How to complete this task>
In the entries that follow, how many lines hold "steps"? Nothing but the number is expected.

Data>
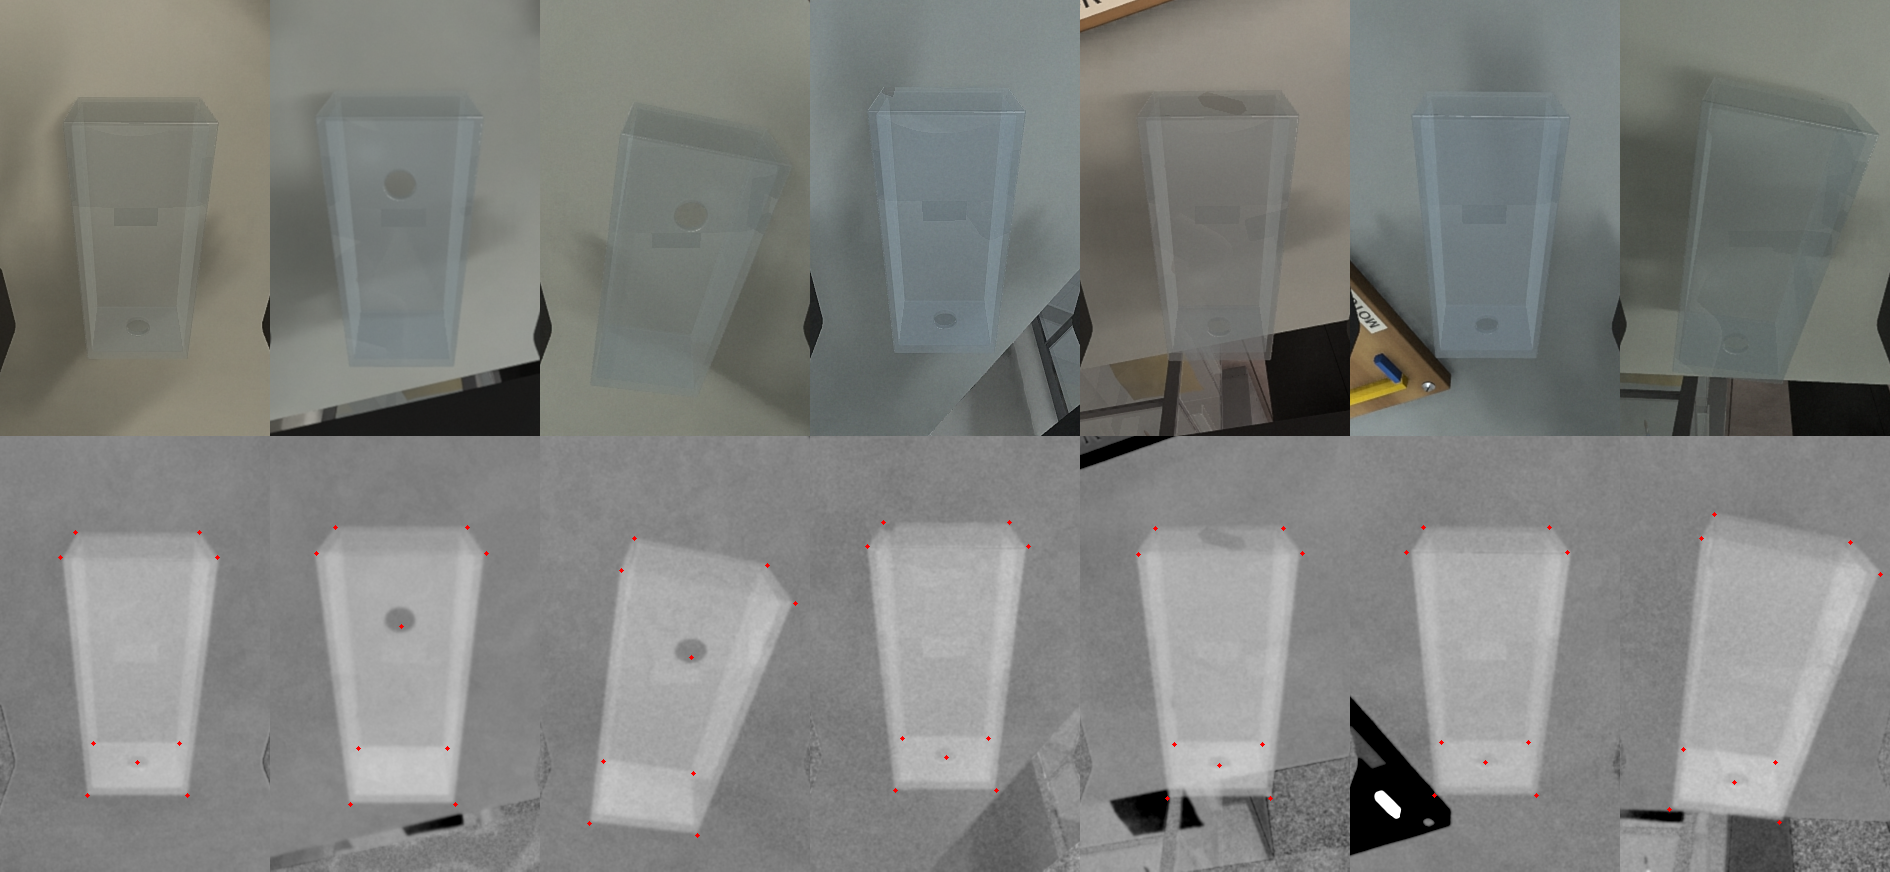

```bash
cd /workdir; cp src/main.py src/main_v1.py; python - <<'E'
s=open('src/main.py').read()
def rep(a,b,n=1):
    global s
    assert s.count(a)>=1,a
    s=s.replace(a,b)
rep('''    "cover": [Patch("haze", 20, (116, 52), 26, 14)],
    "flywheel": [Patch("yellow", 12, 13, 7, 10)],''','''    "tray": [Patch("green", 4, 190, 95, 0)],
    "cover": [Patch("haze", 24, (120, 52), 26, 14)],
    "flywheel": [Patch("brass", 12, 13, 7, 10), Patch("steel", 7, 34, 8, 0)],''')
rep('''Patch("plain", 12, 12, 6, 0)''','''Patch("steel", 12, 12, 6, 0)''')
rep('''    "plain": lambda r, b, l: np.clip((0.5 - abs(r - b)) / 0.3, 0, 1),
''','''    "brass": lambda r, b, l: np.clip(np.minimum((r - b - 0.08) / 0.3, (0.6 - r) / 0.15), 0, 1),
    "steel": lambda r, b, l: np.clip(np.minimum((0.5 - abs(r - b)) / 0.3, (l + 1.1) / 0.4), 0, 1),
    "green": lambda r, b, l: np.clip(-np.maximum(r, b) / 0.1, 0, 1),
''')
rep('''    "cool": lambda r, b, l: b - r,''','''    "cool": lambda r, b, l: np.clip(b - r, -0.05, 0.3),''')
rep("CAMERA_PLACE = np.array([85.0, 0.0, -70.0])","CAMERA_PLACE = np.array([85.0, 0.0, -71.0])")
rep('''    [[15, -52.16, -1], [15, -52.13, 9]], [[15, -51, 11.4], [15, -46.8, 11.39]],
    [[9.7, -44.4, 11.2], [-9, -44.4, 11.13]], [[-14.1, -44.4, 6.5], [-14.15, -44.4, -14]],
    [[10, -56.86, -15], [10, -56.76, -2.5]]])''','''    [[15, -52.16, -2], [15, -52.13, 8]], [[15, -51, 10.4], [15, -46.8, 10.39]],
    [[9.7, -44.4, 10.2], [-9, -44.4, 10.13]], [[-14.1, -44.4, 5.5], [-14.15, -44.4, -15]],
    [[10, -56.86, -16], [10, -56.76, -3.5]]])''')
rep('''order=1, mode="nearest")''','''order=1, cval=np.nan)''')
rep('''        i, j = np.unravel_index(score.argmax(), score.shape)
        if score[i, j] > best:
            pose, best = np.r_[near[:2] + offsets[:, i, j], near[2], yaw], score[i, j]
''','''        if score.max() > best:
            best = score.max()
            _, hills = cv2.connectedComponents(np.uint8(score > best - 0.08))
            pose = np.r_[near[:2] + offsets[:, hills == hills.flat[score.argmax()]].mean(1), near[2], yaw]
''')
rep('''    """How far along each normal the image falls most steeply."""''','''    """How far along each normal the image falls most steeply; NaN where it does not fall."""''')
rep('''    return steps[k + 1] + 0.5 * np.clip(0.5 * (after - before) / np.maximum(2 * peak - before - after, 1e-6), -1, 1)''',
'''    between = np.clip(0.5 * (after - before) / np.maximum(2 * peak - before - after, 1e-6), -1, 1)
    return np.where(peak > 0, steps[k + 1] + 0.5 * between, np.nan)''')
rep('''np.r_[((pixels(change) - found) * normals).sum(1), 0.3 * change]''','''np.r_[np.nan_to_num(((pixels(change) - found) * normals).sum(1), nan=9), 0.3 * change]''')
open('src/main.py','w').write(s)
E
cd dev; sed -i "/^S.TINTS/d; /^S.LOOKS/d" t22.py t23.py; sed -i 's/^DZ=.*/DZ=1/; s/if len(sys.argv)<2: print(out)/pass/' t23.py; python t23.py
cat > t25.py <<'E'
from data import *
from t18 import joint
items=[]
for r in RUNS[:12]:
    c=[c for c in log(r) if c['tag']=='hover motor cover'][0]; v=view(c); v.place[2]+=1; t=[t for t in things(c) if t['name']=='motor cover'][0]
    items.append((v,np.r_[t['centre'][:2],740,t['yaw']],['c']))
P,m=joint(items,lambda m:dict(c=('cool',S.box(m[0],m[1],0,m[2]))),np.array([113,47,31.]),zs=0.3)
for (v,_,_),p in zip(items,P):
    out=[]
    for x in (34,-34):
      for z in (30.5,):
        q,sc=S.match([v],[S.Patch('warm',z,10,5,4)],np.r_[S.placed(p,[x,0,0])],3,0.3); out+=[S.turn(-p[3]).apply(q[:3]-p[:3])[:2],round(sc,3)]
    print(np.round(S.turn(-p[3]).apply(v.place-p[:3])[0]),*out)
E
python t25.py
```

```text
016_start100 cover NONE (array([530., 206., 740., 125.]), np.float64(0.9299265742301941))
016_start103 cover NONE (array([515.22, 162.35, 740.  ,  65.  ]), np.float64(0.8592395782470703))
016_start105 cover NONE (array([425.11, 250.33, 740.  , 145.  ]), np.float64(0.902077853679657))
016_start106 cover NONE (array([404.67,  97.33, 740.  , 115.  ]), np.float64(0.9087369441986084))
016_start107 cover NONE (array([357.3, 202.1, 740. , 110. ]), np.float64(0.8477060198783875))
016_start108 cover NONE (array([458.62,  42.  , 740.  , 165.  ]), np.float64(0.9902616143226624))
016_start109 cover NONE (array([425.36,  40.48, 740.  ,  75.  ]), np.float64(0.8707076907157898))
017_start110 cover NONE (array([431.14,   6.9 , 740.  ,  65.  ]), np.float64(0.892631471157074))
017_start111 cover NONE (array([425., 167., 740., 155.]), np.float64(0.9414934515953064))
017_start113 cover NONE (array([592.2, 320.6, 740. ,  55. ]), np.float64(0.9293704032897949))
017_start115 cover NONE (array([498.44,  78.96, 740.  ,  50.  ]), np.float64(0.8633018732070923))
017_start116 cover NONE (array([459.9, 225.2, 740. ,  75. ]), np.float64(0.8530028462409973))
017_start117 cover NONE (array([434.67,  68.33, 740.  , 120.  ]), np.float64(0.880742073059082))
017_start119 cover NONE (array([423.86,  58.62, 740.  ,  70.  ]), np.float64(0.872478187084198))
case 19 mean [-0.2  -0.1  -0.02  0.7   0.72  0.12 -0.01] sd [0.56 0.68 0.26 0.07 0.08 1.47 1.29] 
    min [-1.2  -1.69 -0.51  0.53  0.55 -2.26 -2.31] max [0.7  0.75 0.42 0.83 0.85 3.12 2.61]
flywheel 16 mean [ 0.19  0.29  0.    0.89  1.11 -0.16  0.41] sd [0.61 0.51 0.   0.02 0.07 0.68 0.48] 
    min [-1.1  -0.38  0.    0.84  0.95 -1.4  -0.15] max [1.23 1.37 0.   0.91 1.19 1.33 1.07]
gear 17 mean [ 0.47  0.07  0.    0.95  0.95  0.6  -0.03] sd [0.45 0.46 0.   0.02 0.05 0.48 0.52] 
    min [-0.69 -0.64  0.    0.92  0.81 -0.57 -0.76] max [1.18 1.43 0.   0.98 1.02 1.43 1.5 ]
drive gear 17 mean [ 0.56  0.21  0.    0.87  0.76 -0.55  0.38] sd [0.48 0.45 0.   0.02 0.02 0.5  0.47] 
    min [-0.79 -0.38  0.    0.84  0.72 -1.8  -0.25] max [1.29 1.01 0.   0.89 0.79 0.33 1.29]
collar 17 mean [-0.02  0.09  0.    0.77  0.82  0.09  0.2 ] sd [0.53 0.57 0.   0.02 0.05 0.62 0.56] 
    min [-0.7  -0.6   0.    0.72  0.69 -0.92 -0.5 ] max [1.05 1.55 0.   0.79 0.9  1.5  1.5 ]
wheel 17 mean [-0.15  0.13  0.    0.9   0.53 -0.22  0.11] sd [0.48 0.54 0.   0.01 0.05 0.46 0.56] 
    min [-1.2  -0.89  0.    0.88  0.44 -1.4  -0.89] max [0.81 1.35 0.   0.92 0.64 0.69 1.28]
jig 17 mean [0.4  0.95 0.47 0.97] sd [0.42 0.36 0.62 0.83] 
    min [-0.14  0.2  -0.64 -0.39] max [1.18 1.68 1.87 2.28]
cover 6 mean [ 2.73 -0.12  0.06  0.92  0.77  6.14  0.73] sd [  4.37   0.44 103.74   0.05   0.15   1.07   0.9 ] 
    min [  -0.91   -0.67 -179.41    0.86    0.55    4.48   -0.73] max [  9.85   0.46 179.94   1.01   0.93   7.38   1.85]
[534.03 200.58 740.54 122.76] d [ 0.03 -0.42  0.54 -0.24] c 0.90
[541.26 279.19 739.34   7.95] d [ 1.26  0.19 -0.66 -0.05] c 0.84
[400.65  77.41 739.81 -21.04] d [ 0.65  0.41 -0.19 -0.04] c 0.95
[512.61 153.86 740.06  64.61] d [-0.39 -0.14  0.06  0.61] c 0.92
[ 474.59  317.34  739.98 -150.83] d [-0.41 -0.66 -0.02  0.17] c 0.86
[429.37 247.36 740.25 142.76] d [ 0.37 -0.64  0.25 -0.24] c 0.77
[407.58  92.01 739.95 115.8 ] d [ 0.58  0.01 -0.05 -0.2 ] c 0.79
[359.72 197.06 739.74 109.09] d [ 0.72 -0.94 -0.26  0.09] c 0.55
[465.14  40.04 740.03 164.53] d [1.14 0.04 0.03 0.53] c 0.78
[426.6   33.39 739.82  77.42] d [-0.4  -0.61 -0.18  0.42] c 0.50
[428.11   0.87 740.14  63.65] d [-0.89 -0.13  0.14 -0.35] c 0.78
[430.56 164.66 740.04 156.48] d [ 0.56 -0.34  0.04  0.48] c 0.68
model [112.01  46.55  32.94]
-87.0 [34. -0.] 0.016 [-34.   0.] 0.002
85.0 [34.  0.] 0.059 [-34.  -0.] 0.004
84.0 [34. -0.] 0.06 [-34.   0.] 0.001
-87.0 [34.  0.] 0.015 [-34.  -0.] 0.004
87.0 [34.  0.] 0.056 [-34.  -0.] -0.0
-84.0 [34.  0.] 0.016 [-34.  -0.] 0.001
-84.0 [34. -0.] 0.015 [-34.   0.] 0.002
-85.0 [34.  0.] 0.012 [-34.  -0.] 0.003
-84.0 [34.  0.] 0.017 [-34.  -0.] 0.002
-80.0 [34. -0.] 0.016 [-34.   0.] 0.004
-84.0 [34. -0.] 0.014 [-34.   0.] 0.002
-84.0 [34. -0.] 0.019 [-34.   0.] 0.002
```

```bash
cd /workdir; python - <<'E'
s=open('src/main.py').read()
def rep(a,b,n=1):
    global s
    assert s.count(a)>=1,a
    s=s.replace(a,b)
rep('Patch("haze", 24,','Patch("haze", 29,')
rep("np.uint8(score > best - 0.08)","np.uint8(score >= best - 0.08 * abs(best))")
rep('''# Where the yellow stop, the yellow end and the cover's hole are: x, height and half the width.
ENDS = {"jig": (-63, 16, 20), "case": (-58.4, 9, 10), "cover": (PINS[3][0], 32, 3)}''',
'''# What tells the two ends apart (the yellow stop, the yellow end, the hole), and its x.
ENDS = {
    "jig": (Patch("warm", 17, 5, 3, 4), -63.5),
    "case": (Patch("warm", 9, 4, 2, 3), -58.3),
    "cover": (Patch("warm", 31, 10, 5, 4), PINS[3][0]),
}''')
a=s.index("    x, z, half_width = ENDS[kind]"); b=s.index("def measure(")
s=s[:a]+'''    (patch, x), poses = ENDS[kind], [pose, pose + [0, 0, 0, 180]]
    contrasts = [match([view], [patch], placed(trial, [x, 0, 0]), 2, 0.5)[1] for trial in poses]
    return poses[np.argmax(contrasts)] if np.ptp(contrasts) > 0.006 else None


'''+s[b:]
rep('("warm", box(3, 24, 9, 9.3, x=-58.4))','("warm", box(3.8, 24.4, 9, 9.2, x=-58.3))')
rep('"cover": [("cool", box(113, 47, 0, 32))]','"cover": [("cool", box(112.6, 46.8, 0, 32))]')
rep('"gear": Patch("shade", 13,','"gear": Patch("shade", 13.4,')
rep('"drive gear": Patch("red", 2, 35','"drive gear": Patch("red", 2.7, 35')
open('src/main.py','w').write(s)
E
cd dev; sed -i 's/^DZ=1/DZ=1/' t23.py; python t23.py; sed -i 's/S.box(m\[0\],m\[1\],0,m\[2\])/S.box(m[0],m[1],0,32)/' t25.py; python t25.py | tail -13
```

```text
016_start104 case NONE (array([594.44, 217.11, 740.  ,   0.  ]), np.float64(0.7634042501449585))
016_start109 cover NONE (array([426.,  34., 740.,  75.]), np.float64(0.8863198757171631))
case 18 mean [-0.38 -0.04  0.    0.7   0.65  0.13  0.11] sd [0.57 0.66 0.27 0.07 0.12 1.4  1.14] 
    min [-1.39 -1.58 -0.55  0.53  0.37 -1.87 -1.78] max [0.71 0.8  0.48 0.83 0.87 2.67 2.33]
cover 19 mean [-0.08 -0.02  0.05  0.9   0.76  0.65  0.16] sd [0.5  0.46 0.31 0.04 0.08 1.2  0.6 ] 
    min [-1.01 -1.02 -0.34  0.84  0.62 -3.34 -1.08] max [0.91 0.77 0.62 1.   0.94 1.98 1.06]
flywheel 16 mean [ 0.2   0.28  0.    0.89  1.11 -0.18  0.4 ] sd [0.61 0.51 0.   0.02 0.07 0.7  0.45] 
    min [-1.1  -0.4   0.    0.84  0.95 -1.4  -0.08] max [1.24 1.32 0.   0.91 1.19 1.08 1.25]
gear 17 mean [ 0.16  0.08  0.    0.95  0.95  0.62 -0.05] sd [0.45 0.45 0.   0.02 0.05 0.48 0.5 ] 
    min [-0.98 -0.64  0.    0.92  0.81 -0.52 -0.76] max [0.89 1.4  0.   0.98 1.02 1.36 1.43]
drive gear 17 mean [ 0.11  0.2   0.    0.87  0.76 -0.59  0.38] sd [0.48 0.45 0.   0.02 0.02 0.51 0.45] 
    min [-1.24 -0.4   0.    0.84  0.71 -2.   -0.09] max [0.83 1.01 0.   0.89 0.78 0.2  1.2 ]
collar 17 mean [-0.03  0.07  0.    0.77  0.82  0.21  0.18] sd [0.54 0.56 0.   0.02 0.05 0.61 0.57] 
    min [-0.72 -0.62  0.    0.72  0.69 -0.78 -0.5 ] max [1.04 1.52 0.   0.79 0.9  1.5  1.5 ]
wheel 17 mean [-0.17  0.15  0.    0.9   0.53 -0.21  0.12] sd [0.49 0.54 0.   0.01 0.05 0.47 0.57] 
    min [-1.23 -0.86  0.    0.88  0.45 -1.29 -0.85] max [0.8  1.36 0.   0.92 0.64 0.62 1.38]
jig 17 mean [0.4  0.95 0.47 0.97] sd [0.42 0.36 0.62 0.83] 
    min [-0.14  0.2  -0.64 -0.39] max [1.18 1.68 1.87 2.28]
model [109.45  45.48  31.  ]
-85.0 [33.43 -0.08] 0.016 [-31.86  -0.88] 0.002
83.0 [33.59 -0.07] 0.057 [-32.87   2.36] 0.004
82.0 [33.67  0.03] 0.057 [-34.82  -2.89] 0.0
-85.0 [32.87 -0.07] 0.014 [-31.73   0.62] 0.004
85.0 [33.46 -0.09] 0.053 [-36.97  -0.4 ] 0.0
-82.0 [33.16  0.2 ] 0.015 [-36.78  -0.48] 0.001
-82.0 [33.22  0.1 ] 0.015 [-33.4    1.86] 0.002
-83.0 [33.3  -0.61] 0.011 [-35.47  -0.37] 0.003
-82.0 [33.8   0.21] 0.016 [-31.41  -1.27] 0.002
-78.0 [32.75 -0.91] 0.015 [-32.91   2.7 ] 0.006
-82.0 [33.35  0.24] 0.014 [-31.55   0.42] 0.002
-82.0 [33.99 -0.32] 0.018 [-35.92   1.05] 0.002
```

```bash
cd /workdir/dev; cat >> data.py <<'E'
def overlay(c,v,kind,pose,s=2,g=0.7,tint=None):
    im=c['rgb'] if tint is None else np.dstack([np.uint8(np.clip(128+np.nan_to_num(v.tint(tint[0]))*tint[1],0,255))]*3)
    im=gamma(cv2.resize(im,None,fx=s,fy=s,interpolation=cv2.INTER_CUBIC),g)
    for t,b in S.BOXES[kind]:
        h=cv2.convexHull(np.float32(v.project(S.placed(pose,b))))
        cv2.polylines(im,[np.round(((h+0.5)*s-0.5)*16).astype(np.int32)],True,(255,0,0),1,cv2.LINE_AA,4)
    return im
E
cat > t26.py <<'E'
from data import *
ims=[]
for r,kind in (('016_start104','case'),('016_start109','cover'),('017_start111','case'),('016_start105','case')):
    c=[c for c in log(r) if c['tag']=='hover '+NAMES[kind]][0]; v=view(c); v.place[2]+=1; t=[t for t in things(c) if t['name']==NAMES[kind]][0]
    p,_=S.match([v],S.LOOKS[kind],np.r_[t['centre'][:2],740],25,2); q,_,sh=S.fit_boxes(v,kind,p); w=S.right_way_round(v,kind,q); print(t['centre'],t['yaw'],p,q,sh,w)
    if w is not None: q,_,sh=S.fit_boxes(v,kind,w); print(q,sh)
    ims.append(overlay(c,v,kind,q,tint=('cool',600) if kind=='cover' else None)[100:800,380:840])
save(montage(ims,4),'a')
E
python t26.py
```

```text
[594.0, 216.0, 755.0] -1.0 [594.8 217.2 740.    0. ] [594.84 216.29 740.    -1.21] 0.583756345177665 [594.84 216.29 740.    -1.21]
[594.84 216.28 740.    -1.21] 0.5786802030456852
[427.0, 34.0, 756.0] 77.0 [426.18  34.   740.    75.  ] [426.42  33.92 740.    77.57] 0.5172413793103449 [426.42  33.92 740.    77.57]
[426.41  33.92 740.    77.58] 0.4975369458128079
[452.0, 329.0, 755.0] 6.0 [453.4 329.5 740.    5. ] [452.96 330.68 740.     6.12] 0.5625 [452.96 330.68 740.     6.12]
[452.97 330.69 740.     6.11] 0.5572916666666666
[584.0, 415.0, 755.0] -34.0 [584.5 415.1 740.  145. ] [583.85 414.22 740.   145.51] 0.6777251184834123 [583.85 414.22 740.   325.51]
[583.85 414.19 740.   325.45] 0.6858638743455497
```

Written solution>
2